Cannes, jour 7 : retour sur "Hors les murs"

_Par Laura Tuillier

Présenté à la Semaine de la Critique, Hors les murs, premier film du belge David Lambert, raconte avec légereté et délicatesse un amour de jeunesse entre deux hommes, Ilir et Paulo. Rencontre avec un réalisateur à suivre et mini critique audio du film.

 

David Lambert, on ne vous connait pas encore. Pouvez-vous nous parler de votre parcours jusqu’à ce premier long métrage ?

J’ai fait des études de lettres modernes, j’avais écrit une toute première version de Hors les murs il y a très longtemps. Et puis je l’ai mise dans un tiroir, j’ai commencé à faire de la mise en scène de théâtre. A 30 ans, pour des raisons personnelles j’ai arrêté le théâtre et j’ai repris l’écriture de scénario. J’ai co-écrit Post Partum de Delphine Noëls avec Mélanie Doutey et Jalil Lespert. Je ne m’accordais pas assez de talent pour décider de réaliser Hors les murs. J’ai fait un premier court, une autre histoire d’amour qui finit mal, qui a été sélectionné dans plus de 50 festivals, ce qui m’a donné confiance. J’ai enfin osé tourner Hors les murs.

C’est difficile de s’atteler à une histoire d’amour, trame très exploitée au cinéma ?

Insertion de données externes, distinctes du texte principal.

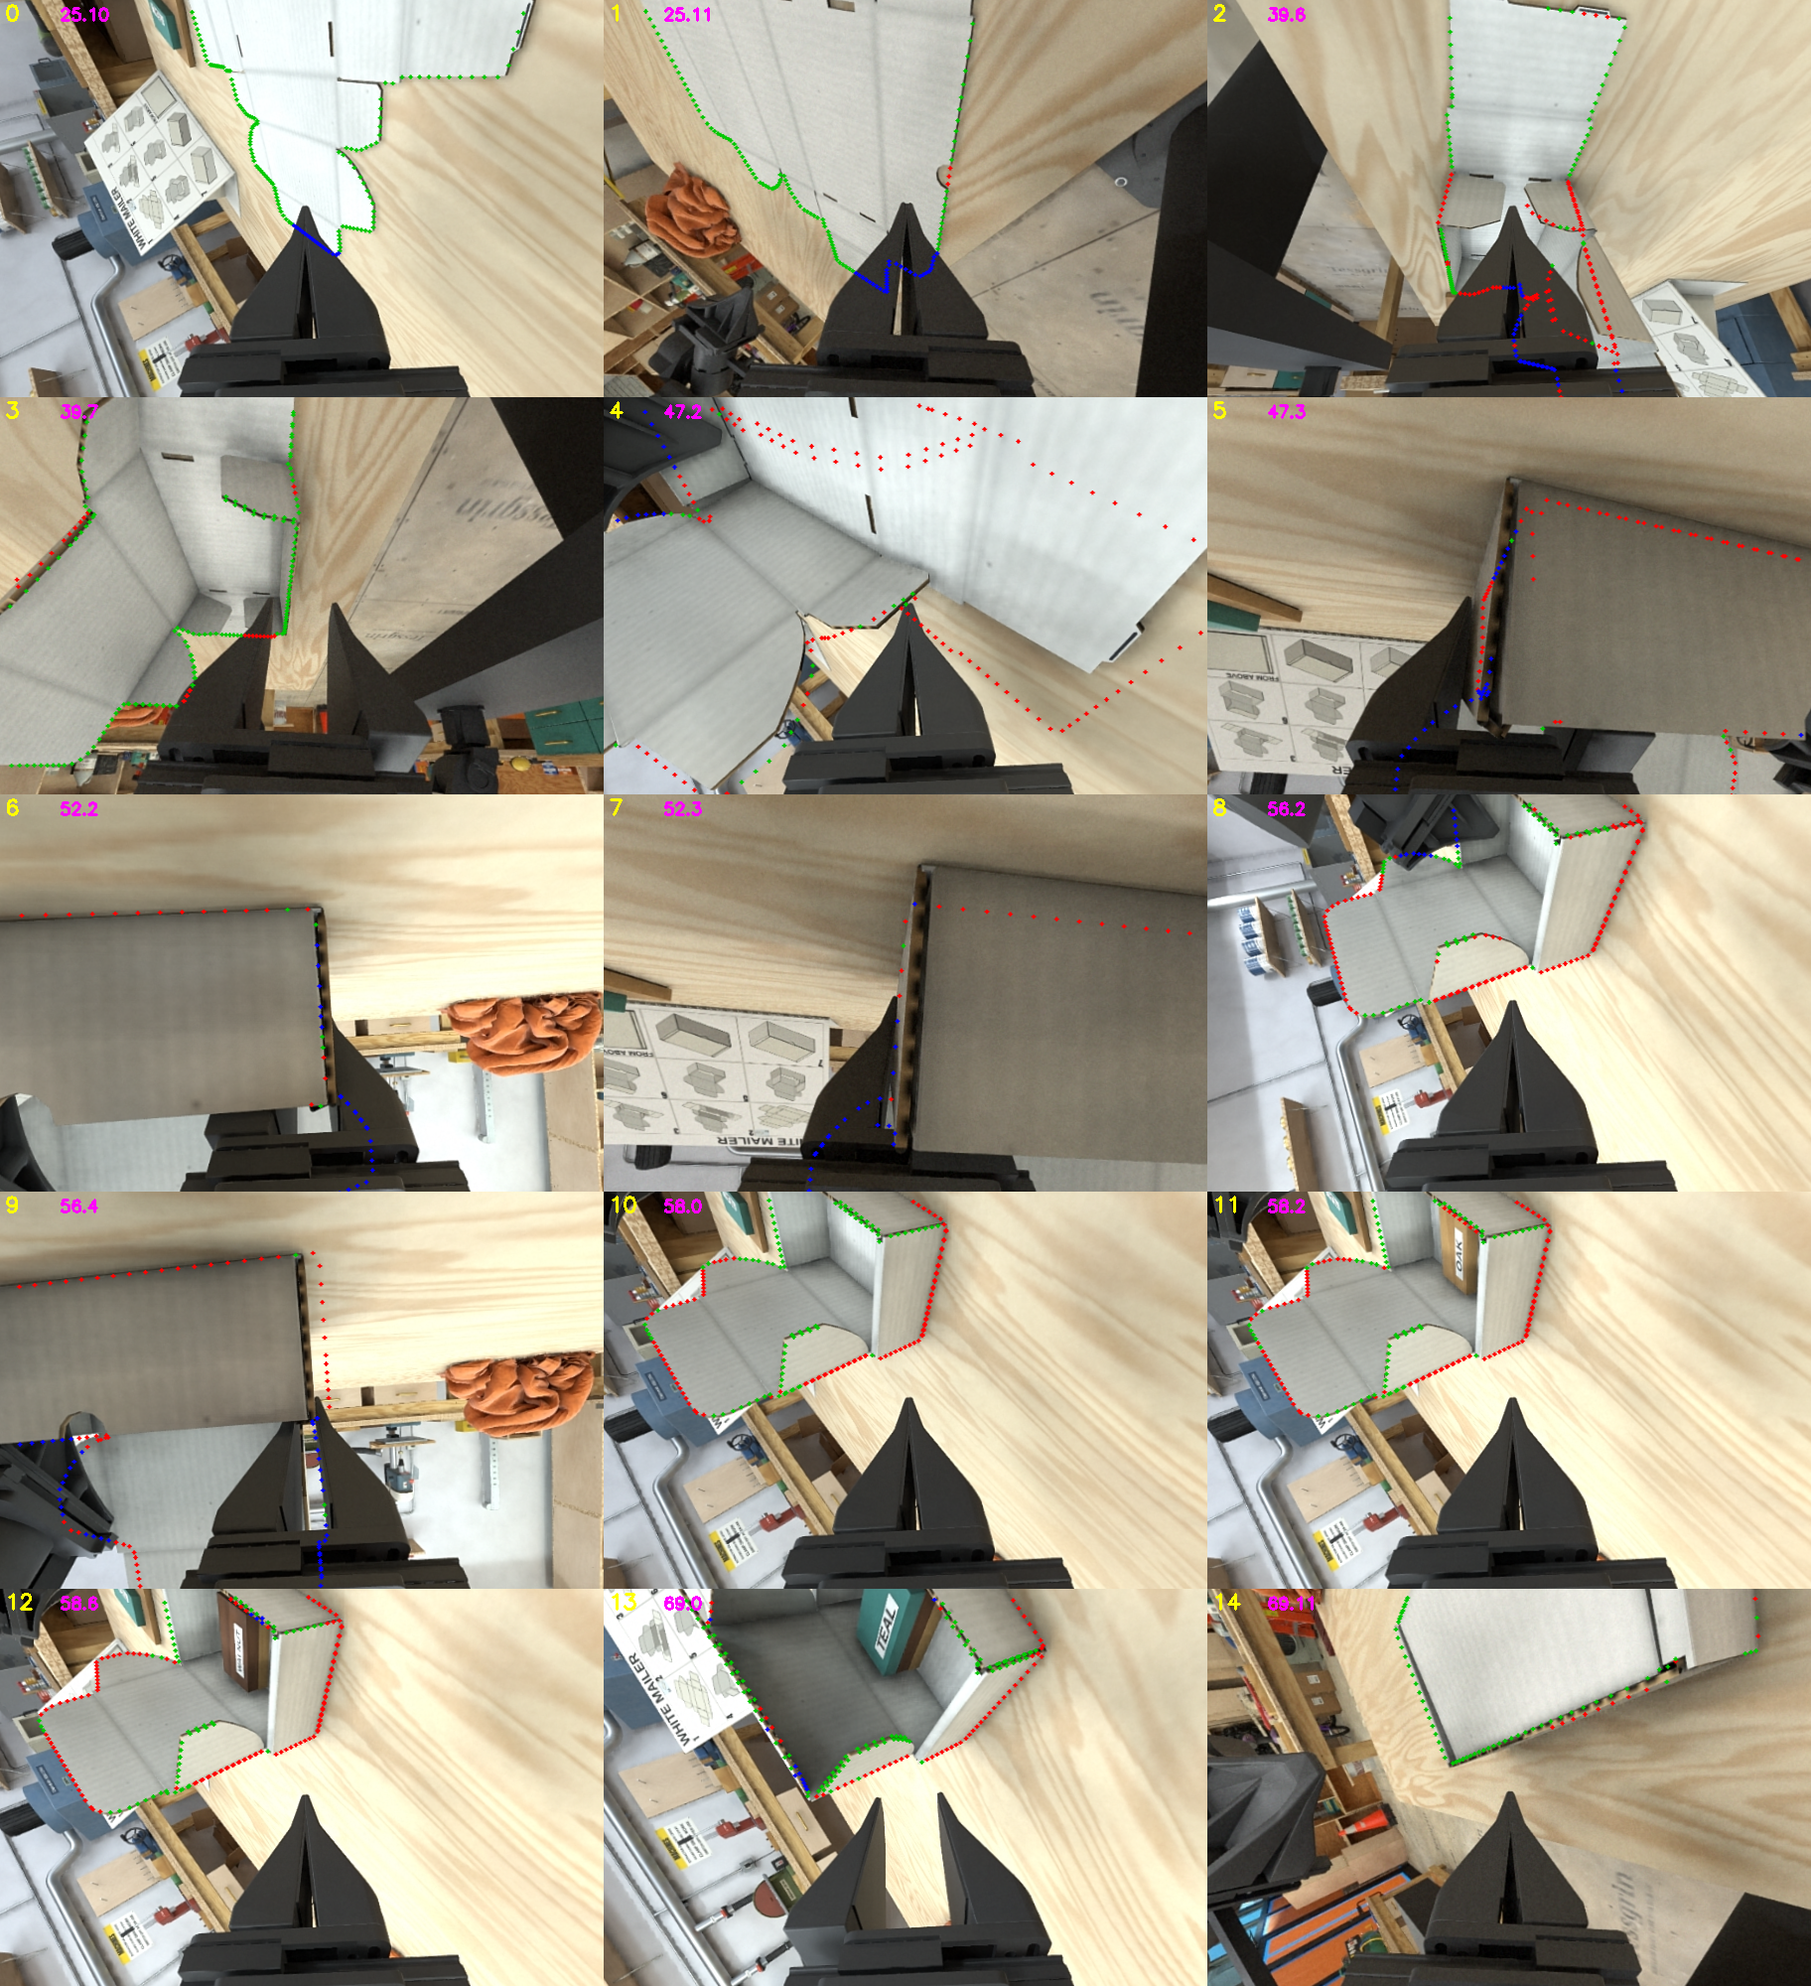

Etrangement, ces dernières années je n’ai pas l’impression de voir beaucoup d’histoires d’amour au cinéma. Mais c’est vrai que j’ai eu du mal à assumer de faire une histoire d’amour, très classique, en trois actes. Affronter cette simplicité c’est difficile. Il faut accumuler beaucoup de matière sur les personnages pour tirer le fil de l’évidence. L’écriture c’est de la maturation, les films doivent se faire au bon moment. Il fallait que je fasse le film à ce moment-là, entre maturité et fraîcheur.

Comment avez-vous pensé la mise en scène de l’intime ? Je pense notamment à la scène du premier baiser…

Pour moi c’est un film qui se passe dans une chambre de bonne, un parloir et une chambre d’hôtel. Je suis content que vous me parliez du baiser. C’est quelque chose que j’ai pensé dès le scénario, cet appel d’air entre les deux, cette attraction du souffle. Et le baiser de fin est dans un mouvement inverse, la caméra s’éloigne des amoureux. Je me suis permis de laisser les acteurs improviser, j’avais deux heures et demie de film au premier montage. Par exemple la séquence du bras de fer n’était pas écrite. Elle est venue de l’énergie des acteurs.

Comment les avez-vous rencontrés ?

J’ai d’abord casté Guillaume Gouix pour le personnage de Paulo, parce que je pensais qu’Ilir serait un africain. Mais lorsque j’ai vu Matila en fin d’après-midi, le même jour, je n’arrêtais plus de penser au couple qu’ils feraient. Je voulais vraiment casté deux acteurs qui iraient ensemble, pas l’un puis l’autre. J’ai adapté le scénario pour ces deux comédiens.

La relation entre eux demeure très ambigüe, on se demande jusqu’à la fin qui va laisser l’autre…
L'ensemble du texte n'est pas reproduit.